Nel complesso, la ricerca conclude che la tavolozza era piuttosto semplice ma molto coerente con la tradizione egizia: calcite e forse huntite per i bianchi, ocra rossa, terra verde, nero carbone e blu egizio. La parte più sorprendente è il blu egizio nascosto sotto alcune zone scure, perché la sua identificazione ha contribuito anche all’autenticazione del reperto.

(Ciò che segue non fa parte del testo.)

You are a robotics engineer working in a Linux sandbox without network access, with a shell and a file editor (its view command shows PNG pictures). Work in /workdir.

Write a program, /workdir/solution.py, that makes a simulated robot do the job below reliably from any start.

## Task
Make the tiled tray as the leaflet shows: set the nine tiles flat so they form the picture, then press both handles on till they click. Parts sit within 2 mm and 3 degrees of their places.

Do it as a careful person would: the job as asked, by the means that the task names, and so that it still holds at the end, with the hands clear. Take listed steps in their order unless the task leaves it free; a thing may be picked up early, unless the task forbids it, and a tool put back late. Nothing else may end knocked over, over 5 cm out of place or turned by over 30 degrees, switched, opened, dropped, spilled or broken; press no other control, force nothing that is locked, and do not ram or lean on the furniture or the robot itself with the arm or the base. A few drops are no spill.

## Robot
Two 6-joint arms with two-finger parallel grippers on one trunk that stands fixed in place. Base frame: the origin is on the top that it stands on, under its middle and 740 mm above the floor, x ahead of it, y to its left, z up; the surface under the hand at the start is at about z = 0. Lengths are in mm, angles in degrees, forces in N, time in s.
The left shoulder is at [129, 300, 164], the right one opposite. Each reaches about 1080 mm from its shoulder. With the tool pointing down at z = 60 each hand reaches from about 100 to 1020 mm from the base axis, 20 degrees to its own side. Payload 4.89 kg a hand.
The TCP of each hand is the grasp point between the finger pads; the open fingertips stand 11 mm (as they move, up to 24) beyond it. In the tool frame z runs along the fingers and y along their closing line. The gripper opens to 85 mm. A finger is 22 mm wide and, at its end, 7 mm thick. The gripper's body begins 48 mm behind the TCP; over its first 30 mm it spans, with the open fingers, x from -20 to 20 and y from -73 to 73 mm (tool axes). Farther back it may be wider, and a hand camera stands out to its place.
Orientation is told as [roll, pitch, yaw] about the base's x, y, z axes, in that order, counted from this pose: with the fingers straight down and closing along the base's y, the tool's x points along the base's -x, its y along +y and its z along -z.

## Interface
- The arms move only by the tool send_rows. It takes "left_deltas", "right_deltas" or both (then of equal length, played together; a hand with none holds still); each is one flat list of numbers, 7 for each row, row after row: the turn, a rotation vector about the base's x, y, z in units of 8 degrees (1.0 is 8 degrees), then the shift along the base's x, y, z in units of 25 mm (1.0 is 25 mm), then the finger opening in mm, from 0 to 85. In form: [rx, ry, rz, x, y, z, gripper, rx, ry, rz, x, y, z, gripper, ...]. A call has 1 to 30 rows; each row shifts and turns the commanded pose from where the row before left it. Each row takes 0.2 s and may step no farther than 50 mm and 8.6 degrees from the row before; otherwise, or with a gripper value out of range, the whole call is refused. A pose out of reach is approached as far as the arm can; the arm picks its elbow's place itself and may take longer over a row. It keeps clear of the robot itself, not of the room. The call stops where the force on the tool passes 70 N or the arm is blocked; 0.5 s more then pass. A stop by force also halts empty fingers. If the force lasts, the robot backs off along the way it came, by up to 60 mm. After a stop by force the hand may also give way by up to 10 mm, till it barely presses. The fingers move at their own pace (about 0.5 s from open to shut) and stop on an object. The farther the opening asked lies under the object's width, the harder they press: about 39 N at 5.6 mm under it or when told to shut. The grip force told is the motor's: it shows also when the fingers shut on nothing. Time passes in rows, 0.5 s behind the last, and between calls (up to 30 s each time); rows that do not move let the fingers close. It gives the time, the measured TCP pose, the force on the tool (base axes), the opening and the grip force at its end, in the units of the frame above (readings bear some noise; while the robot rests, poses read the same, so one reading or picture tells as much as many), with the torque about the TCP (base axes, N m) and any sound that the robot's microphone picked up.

L’Importanza del Metodo Multi-Analitico
La ricerca sul sarcofago del Periodo Tardo mostra molto bene quanto oggi lo studio dei colori egizi stia cambiando grazie alle moderne analisi archeometriche. Fino a pochi anni fa molte superfici dipinte venivano classificate in modo piuttosto generico, mentre oggi strumenti come Raman, SEM-EDXS, ATR-FTIR e VIL riescono a distinguere pigmenti sovrapposti, alterazioni superficiali e perfino materiali nascosti sotto altri colori. Uno degli aspetti più interessanti dello studio riguarda proprio questo dialogo continuo tra osservazione visiva e analisi scientifica. Alcuni pigmenti che a occhio sembravano semplicemente neri o verdi hanno rivelato composizioni molto più articolate, mostrando quanto la pittura egizia fosse costruita attraverso stratificazioni e materiali minerali complessi.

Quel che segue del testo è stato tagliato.